I had a table with a bigserial PK, one character varying FK and a bigint FK and a unique constraint on these FKs, a character varying NOT NULL and two nullable smallints.
All of this was running in a VM with Ubuntu 14.04.2 LTS, PHP 5.5.9 and PostgreSQL 9.3 and all other packages from the distribution.
I did
$pdo->query("SELECT * FROM table")->fetchAll(PDO::FETCH_ASSOC)
and
$r = pg_query($db, "SELECT * FROM table");
pg_fetch_all($r)
The latter returned all rows while the former returned all rows except for one.
I tried to select that very row as well, and while the pg_*()
functions worked as expected, PDO did not return any row.
To make it even stranger, the discrepancy only emerged in PHP-FPM with lighttpd 1.4.33, but not when run with PHP CLI in a shell.

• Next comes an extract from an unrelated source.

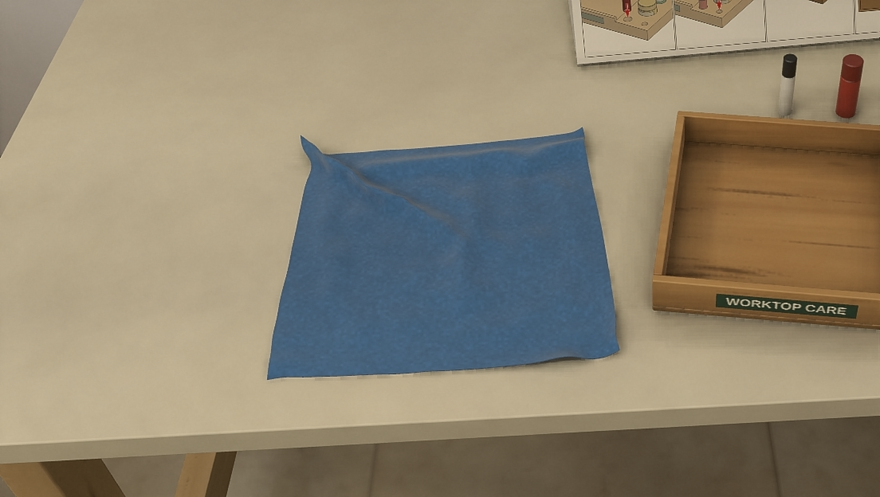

How can that be? Did anyone else encounter a similar situation? And how can I be sure that PDO will not fail me again?
I even tried rebooting the VM and restarted PostgreSQL, but the results did not change.
Sadly, I do not have a backup of this stuff because I had to get things working ASAP, so I deleted that mysterious row and replaced it with a new one, identical in all columns except for the PK.
The new row was returned properly by both.
Turns out, PostgreSQL may yield confusing and inconsistent results when its index gets corrupted.
In this case, just recreate the index and check if it fixes your problem.